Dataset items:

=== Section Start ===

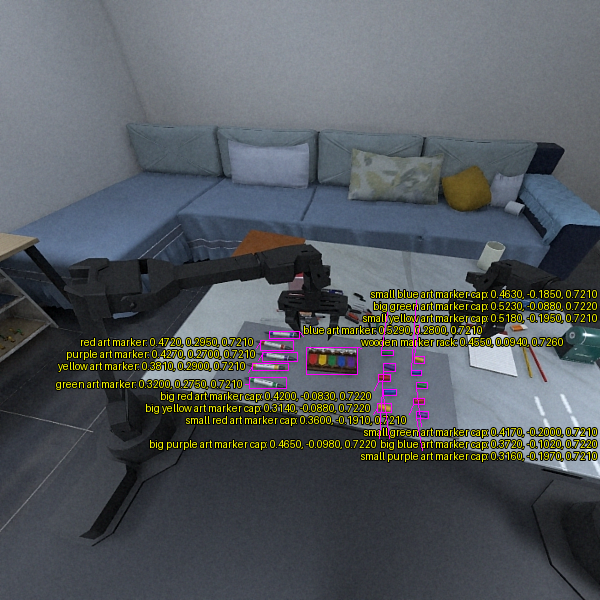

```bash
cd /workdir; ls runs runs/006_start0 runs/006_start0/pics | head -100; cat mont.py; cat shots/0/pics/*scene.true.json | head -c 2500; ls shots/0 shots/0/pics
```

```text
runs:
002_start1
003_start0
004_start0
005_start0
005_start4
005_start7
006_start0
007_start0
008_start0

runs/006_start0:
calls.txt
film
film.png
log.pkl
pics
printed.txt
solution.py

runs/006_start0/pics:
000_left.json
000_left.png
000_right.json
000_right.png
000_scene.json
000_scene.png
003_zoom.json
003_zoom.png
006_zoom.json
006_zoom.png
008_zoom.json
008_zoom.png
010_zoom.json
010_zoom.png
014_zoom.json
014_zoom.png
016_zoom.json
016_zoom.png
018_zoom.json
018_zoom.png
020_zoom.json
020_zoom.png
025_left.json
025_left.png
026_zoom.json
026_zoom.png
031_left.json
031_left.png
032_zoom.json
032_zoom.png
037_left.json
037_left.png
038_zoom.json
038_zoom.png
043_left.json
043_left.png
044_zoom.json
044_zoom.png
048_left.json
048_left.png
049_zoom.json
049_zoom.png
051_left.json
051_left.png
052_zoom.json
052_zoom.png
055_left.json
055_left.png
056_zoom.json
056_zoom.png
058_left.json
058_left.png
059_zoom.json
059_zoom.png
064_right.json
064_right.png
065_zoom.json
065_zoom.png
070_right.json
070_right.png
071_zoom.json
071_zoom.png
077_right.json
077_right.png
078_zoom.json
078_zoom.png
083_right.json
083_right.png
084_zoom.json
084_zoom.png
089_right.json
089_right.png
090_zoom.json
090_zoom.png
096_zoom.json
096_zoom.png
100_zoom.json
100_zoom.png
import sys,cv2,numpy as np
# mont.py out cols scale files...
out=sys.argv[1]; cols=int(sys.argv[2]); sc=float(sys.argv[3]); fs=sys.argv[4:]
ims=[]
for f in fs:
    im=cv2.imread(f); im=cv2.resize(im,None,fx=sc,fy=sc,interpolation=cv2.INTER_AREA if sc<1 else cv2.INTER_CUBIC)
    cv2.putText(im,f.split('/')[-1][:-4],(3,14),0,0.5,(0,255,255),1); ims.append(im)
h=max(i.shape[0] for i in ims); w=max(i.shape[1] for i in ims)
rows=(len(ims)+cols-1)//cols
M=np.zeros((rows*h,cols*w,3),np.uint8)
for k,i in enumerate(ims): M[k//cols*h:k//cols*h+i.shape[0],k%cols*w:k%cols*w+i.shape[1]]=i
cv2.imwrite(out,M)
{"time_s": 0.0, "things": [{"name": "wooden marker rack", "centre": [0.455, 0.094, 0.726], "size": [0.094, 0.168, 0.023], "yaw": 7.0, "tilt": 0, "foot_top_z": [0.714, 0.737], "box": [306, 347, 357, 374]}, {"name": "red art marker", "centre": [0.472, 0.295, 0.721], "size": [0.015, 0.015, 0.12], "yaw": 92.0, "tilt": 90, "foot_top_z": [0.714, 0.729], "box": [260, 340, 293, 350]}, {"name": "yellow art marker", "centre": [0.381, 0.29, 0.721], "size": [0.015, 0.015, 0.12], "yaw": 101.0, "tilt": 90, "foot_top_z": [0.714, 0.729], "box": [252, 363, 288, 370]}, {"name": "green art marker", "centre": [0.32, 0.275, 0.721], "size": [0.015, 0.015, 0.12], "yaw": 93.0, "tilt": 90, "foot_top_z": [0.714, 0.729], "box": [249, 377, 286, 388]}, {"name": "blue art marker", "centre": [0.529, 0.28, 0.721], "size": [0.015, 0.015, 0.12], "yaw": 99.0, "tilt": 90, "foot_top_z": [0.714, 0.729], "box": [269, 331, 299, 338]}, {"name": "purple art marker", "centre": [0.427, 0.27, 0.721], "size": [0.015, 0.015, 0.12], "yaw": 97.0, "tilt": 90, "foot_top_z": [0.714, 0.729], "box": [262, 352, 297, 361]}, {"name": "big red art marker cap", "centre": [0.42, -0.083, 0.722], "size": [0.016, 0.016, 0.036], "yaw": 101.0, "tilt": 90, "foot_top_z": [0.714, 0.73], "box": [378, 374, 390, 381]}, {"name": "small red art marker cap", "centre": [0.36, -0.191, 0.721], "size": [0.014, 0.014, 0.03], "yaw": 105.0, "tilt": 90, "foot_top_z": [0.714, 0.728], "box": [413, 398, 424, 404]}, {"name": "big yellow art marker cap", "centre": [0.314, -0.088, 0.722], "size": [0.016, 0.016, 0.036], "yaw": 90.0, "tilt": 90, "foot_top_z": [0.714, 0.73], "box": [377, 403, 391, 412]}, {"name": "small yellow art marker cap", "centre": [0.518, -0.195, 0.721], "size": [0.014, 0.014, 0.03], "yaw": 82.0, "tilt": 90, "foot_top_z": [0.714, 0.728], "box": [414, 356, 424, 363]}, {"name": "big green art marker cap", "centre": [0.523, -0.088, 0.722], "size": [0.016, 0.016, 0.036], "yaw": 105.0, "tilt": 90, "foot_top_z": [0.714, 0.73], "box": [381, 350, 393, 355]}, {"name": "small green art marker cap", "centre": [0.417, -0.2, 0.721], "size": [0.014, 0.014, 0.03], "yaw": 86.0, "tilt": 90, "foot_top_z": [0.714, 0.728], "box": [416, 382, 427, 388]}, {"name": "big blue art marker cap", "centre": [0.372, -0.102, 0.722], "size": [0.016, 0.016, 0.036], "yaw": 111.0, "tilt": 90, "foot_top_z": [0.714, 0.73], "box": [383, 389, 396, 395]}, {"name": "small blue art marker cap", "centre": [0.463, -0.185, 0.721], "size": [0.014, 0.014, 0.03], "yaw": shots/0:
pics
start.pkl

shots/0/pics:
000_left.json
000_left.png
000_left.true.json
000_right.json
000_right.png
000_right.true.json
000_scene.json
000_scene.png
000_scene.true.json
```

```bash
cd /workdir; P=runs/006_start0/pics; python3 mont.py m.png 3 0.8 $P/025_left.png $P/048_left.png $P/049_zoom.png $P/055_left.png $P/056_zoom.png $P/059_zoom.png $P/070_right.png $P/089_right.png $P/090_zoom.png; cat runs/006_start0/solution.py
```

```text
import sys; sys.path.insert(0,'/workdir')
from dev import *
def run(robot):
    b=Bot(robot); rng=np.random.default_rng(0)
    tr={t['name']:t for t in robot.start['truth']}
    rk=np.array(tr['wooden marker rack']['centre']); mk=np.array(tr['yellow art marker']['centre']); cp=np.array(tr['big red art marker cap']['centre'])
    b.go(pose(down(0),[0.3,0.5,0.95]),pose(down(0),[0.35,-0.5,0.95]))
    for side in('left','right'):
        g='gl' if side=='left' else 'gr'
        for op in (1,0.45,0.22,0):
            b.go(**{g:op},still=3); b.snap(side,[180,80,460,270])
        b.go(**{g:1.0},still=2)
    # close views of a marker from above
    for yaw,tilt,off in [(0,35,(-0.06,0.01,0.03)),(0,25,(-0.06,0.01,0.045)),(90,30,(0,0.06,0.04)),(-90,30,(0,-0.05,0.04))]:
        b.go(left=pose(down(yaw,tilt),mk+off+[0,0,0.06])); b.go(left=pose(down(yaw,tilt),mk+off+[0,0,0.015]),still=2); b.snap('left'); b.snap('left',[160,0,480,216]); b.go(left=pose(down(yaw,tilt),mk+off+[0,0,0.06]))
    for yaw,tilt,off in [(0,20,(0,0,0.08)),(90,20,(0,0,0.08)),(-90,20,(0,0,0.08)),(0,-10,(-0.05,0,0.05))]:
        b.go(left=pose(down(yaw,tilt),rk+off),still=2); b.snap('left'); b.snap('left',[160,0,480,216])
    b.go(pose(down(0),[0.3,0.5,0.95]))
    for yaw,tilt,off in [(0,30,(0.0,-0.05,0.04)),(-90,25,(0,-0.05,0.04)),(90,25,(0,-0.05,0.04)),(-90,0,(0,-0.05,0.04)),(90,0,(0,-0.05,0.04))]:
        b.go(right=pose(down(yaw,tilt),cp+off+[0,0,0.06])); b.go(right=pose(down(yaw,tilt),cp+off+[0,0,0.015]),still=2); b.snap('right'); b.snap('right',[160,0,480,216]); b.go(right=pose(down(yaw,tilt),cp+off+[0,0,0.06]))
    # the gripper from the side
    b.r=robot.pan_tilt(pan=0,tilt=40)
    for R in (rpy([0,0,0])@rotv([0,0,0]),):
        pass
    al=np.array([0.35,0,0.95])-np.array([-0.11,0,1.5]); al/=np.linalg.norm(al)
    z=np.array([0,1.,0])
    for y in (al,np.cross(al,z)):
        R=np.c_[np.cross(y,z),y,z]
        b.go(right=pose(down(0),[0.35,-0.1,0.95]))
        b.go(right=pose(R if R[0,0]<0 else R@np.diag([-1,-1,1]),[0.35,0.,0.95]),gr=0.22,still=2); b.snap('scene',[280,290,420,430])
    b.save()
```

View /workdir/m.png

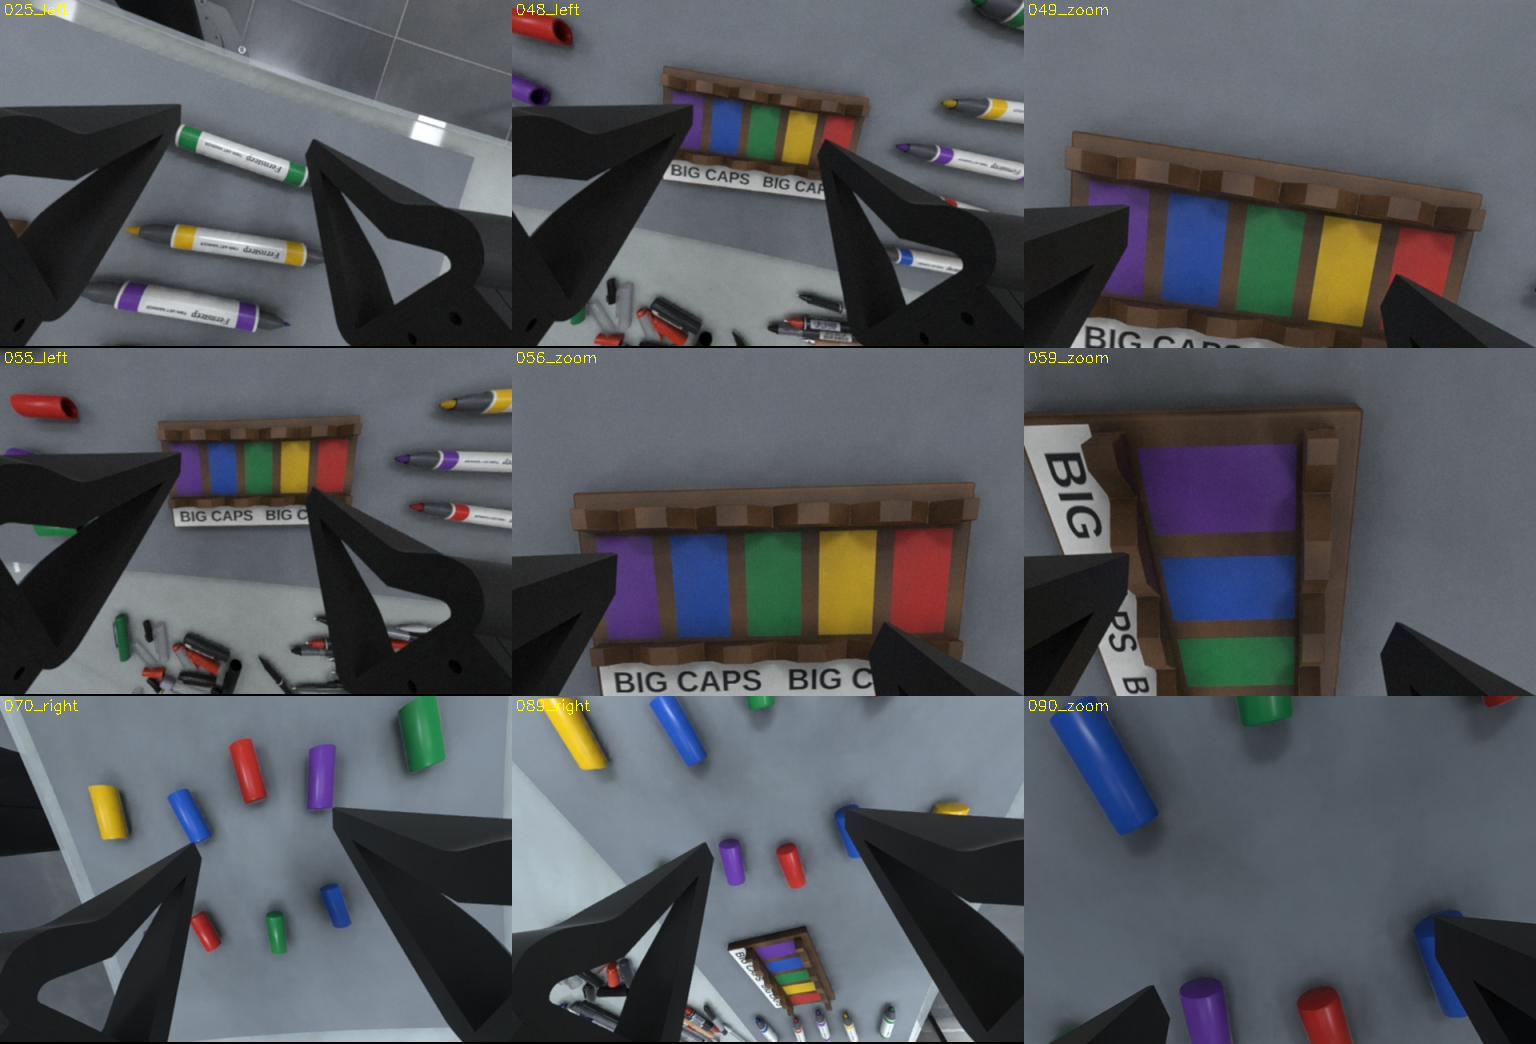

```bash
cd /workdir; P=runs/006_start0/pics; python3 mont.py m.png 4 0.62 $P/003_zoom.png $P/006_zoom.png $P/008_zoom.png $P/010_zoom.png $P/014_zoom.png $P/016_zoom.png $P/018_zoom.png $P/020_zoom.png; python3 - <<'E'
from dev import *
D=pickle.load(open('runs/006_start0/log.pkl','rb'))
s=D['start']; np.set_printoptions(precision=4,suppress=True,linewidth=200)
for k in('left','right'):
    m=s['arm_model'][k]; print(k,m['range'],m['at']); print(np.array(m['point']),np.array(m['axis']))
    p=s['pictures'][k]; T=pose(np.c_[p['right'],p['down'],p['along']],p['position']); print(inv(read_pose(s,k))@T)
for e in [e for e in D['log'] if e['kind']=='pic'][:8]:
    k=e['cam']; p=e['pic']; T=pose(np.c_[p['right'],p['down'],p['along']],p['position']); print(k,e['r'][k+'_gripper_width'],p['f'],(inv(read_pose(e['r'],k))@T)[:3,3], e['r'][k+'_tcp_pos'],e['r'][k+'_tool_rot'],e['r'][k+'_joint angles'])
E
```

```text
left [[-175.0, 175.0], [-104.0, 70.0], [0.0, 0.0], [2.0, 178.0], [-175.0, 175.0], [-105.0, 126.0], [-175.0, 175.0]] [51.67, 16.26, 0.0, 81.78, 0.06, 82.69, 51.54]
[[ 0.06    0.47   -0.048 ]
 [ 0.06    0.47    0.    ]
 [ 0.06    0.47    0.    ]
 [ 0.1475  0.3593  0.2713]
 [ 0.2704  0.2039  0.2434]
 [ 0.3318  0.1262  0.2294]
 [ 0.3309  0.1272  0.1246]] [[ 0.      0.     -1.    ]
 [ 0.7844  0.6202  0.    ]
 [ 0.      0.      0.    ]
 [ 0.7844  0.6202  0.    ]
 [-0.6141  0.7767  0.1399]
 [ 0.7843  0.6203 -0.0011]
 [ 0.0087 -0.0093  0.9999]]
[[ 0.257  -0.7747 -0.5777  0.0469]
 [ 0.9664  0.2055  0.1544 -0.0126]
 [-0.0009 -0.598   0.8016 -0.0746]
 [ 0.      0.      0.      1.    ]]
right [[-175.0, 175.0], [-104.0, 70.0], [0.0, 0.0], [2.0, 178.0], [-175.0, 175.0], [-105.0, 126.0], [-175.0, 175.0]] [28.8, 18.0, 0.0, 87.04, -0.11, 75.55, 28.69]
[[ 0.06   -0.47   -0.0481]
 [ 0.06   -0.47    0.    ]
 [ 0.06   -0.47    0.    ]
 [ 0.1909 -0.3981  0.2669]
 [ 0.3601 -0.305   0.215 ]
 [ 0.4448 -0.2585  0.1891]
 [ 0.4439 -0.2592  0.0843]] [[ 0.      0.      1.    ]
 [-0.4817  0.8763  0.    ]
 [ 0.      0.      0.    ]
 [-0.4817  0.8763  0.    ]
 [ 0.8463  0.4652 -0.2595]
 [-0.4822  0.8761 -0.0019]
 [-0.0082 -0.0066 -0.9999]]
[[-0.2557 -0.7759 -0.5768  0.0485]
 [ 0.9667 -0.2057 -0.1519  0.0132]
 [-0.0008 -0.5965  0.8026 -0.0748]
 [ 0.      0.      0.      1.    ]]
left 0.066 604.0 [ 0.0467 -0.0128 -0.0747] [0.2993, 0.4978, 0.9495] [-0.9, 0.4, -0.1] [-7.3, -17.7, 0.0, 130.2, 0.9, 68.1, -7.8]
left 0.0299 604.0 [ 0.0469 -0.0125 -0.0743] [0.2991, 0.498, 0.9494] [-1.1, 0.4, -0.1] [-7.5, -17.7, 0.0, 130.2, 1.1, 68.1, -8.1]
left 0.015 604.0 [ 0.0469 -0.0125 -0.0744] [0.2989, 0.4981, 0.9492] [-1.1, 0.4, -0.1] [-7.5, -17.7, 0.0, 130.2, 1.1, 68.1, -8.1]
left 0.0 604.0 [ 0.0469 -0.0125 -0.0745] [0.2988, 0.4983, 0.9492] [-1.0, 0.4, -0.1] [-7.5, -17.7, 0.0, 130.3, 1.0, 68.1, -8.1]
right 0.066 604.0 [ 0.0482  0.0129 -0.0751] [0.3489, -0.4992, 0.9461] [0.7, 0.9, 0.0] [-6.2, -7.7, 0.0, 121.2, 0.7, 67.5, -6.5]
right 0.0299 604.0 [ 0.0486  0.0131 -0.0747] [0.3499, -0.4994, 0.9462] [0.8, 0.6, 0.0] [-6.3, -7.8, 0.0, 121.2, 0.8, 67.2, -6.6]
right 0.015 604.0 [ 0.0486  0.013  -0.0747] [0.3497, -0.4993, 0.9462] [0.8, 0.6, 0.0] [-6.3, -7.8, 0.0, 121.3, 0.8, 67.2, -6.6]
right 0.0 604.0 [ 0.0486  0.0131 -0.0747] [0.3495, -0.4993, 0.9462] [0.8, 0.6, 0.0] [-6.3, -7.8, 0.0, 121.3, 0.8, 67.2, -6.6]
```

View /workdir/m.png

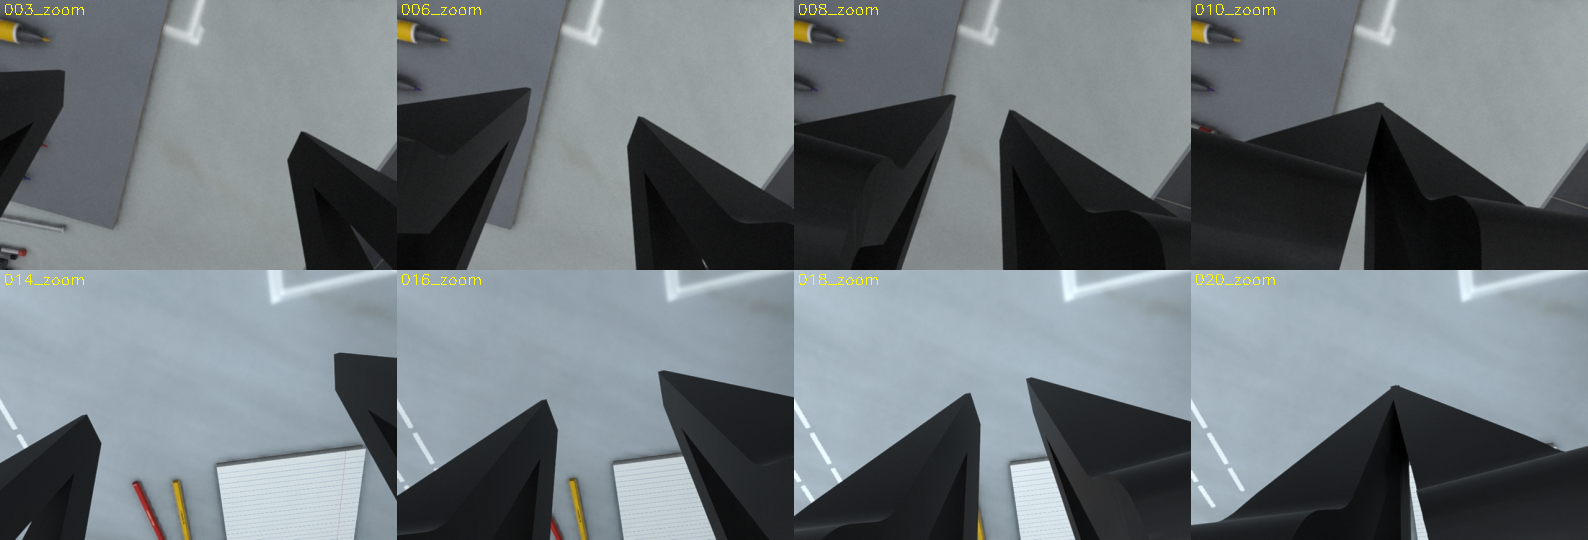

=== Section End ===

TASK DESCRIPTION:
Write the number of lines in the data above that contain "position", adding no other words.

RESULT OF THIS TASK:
2